Dalam buku lembaga adat Demon Pagong Lewokluok berdasarkan hasil musyawarah besar pertama masyarakat adat Demon Pagong tahun 2011 dikatakan pemegang kekuasaan tertinggi di dalam komunitas masyarakata adat Demon Pagong yang tidak tergantikan adalah Forum Masyarakat Adat Demon Pagong yang disingkat Demon Pagong.
Dalam pelaksanaan sehari–hari forum ini dimandatkan kepada dan dijalankan oleh U’o Matan dari suku Kabelen dan Lewolein (Lein). Saat ini U’o Matan dijabat bapak Yosep Sedu Kabelen dan bapak Leo Leki Lein.
U’o Matan melakukan pembagian kekuasaan dan wewenang kepada kepala suku sebagai perpanjangan tangan U’o Matan dalam memimpin masyarakat dimana dalam struktur masyarakat adat dikenal dengan istilah Lein–Werang.
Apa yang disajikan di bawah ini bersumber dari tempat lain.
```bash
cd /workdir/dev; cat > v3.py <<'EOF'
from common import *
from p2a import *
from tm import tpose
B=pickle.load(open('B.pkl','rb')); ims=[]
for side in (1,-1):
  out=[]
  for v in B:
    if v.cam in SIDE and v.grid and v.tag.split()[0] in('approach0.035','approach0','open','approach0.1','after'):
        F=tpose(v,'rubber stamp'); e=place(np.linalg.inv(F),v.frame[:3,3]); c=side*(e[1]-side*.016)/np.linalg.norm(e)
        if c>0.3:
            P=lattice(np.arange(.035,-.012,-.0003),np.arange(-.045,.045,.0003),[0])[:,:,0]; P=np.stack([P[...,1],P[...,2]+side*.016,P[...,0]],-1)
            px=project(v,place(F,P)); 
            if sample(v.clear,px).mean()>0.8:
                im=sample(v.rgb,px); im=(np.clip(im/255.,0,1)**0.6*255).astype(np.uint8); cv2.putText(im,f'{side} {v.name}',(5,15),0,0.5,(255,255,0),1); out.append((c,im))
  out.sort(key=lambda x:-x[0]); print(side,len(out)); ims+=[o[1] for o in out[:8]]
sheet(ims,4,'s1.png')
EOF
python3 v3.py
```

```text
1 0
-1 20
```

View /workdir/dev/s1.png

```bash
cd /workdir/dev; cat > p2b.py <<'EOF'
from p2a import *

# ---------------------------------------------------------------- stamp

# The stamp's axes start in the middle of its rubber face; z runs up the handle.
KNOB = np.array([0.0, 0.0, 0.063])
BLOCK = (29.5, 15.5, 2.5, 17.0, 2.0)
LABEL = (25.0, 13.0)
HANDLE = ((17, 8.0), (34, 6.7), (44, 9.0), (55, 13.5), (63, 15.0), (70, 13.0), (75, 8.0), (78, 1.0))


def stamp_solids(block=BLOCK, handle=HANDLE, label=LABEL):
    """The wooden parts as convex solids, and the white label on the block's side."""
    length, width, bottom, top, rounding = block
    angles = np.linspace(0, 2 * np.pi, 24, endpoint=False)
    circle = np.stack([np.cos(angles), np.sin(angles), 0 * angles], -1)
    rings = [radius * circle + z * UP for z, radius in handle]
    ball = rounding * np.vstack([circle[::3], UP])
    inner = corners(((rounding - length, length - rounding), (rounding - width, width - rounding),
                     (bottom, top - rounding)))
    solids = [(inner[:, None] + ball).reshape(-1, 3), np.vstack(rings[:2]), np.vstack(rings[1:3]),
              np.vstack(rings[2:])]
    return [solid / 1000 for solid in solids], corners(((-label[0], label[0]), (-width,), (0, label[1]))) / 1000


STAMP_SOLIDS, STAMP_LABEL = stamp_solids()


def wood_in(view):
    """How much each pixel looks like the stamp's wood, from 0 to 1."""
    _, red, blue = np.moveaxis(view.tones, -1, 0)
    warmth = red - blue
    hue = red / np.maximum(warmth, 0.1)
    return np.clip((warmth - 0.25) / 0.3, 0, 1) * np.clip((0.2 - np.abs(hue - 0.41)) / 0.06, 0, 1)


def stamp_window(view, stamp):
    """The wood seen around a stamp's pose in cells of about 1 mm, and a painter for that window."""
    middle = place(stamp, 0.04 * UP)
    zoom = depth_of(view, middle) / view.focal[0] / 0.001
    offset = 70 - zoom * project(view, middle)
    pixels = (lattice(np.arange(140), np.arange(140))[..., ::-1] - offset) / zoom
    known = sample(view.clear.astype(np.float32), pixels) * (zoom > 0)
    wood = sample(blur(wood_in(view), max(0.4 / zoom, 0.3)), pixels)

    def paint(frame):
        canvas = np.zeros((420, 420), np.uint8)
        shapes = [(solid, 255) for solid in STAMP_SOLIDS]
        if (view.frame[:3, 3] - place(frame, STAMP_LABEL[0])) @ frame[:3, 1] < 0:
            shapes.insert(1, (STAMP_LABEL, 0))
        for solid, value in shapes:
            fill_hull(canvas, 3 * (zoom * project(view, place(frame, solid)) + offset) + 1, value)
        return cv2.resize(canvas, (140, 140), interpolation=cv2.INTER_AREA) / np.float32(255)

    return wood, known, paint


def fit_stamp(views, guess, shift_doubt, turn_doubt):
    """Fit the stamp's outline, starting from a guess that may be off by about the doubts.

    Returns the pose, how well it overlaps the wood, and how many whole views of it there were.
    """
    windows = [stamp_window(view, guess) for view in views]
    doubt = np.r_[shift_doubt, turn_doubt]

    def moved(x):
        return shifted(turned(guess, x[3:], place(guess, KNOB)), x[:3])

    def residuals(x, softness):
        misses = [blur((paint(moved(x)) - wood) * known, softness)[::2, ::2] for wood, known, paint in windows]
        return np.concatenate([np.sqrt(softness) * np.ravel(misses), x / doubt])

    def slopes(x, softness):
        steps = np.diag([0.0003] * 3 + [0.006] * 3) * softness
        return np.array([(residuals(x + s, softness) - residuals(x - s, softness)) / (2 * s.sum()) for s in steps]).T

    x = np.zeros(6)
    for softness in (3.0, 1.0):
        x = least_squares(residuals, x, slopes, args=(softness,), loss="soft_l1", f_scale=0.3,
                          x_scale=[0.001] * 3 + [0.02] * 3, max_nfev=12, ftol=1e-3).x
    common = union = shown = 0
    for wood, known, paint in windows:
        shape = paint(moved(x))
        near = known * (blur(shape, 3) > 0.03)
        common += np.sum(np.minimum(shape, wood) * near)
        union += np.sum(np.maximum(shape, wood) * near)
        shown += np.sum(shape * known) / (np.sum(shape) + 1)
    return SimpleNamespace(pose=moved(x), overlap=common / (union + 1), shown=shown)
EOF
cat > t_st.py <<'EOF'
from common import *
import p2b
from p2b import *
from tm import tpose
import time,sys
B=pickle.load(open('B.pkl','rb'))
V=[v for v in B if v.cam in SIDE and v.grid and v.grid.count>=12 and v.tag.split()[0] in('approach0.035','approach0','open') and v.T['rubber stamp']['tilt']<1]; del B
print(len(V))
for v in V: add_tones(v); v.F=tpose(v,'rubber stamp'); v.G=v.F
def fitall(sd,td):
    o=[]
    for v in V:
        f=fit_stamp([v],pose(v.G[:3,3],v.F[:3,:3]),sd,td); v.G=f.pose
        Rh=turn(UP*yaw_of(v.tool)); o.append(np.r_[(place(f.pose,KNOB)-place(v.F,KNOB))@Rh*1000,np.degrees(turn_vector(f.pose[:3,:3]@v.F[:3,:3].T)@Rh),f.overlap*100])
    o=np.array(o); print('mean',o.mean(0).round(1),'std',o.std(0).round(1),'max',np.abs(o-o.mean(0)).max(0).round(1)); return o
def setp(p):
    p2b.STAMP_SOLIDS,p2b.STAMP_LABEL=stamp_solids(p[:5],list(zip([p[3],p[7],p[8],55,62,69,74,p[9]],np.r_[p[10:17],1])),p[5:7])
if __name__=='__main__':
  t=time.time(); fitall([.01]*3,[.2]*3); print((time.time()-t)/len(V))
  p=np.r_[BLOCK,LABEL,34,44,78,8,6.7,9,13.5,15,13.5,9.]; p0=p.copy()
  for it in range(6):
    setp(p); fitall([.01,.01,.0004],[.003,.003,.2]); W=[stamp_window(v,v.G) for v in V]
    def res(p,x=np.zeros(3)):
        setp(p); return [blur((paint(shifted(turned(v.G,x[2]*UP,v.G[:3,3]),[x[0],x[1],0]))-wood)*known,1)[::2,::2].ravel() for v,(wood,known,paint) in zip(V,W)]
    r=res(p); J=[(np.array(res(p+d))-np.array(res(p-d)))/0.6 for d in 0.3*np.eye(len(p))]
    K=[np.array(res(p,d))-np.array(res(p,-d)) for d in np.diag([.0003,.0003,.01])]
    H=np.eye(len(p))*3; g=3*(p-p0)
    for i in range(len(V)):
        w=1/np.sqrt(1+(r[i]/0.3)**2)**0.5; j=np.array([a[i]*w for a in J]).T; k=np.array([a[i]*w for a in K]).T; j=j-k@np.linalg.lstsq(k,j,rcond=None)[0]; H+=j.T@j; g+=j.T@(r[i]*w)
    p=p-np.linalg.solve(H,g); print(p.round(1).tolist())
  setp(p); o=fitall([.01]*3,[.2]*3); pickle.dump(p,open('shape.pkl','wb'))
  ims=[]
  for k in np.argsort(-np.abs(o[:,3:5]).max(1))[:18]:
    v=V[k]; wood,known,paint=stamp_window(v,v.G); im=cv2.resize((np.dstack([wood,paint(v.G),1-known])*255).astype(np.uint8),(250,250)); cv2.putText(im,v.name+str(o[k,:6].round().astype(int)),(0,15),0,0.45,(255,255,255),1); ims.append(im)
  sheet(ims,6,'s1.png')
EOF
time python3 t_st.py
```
Tugas dan kewenangan yang diberikan meliputi Tuan Tana, Belo Howok, Guan Gahin, Mani Mo’e Koten Koten Kelen, Hurit Maran dan lainnya.
“Mengingat perkembangan jumlah penduduk dan ketersebaran wilayah ulayat, maka dalam musyawarah adat tersebut disepakai membentuk sebuah badan bernama Paku Lewo untuk mendampingi dan membantu U’o Matan dan bertanggung jawab kepada U’o Matan “ papar Yosep.
Angka Ganjil
Dalam kesempatan perundingan di tanggal 2 Juni 2015 tersebut U’o Matan bersepakat menentukan selang waktu 7 hari untuk penyelenggaraan ritual selanjutnya. Biasanya disepakati tenggat waktunya diambil di angka tengah. Misalnya suku Kabelen meminta jeda waktu 5 hari dan suku Lein mengajukan 9 hari, maka disepakati 7 hari.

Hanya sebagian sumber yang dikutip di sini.